А потом, всего лишь за одну ночь, все это — и много больше — изменилось.
* * *Мы были в комнате у Николая. Ремус с мрачным видом читал, а Николай потчевал меня картинами нашего будущего: мы будем путешествовать по Европе как певец и агент. Тем вечером он каким-то образом умудрился выбраться из трапезной с тремя кувшинами аббатского вина, и два уже выпил. Взор его затуманился, и он находился в одном из своих самых лучших расположений духа. Теперь его планы относительно меня вырисовывались следующим образом: дворец в Венеции будет нашим домом, откуда мы станем совершать путешествия к величайшим сценам Европы. С собой мы будем брать Ремуса, чтобы тот таскал наши сумки, пояснил Николай, хохоча во все горло, и я был уверен, что слова его услышало все аббатство.
Николай решил, что, поскольку мой голос меняется на удивление медленно, я конечно же стану тенором.
— Тенора, — объяснял он, — хуже всех. Одеваются, как принцы, расхаживают повсюду с важным видом, как будто от каждого их движения дамы должны падать в обморок, что конечно же и происходит. Где бы они ни прошли, за ними тянется шлейф из потерявших сознание женщин. Тенора невозможно пригласить в гости, потому что ваши дамы будут грудами валяться на полу. — Внезапно он встревожился: — Ты не будешь таким, Мозес, не так ли?

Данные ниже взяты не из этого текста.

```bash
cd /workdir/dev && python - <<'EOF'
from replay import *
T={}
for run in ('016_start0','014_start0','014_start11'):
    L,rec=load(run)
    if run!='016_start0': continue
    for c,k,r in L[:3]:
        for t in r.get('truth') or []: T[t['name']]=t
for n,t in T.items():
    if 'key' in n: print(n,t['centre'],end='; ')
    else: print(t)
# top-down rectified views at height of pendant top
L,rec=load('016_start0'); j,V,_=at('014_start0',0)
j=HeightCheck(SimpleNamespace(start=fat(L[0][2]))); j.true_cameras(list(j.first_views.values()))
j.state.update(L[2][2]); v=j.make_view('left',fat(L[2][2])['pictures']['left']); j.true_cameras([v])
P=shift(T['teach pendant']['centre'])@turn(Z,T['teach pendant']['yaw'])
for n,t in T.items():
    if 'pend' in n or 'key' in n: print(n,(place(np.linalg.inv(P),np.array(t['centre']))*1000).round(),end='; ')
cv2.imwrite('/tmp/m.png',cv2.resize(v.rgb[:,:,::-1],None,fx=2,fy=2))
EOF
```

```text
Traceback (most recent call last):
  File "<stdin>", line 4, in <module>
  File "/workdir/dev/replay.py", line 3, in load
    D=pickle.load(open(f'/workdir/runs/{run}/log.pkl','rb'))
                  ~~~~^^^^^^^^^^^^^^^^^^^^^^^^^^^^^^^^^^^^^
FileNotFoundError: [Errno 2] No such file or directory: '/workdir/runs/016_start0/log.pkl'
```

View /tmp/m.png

Я отрицательно покачал головой.
— Нет? — воскликнул он, опустошив очередной бокал вина. — А почему нет? Что плохого в том, что несколько женщин упадут в обморок? Это то, чего они хотят. Каждая женщина хочет хоть раз в жизни упасть в обморок от любви. Мужчины тоже конечно же этого хотят, но из-за своих размеров в обморок им падать значительно труднее. Вот я только раз упал в обморок, да и то не из-за любви.
— Да и то не взаправду, — посмотрев на него, добавил Ремус. — В Театро Дукале ты притворялся.
— Я не притворялся.
Я заметил, что Ремус сдерживает усмешку.
— Если бы ты на самом деле упал в обморок, — сказал он, — весь мир тотчас же узнал об этом. Не настелены еще те полы, которые могли бы выдержать такой удар.
Николай пожал плечами:
— Он прав. Не дано мне падать в обморок. Дорого бы я дал за то, чтобы стать стройной дамой! Я бы валился наземь, когда мне заблагорассудится! Только бы этим и занимался. — Он встал и старательно изобразил грациозность, сложив на груди свои громадные руки, как кролик лапки. — Я бы так тонко настроил свои глаза и уши на красоту во всех ее формах, что всегда был бы на грани. Достаточно одного взгляда — и мое сердце уже трепещет, а я валюсь с ног.
Он взглянул на меня, притворяясь, что страстно влюблен, приложил руку ко лбу и упал в обморок на кровать, очень медленно и осторожно. И все равно кровать издала жалобный стон.
Я захлопал в ладоши, находясь в восторге от представления. Ремус хмыкнул.
— Как видите, — сказал Николай, откинувшись на спину и уставив взор в потолок, — с таким телосложением я должен быть тише воды ниже травы, дабы не нанести непоправимого увечья ни себе, ни человечеству. Иметь такое тело — это большая ответственность. — Он потер гигантскими ручищами громадное брюхо.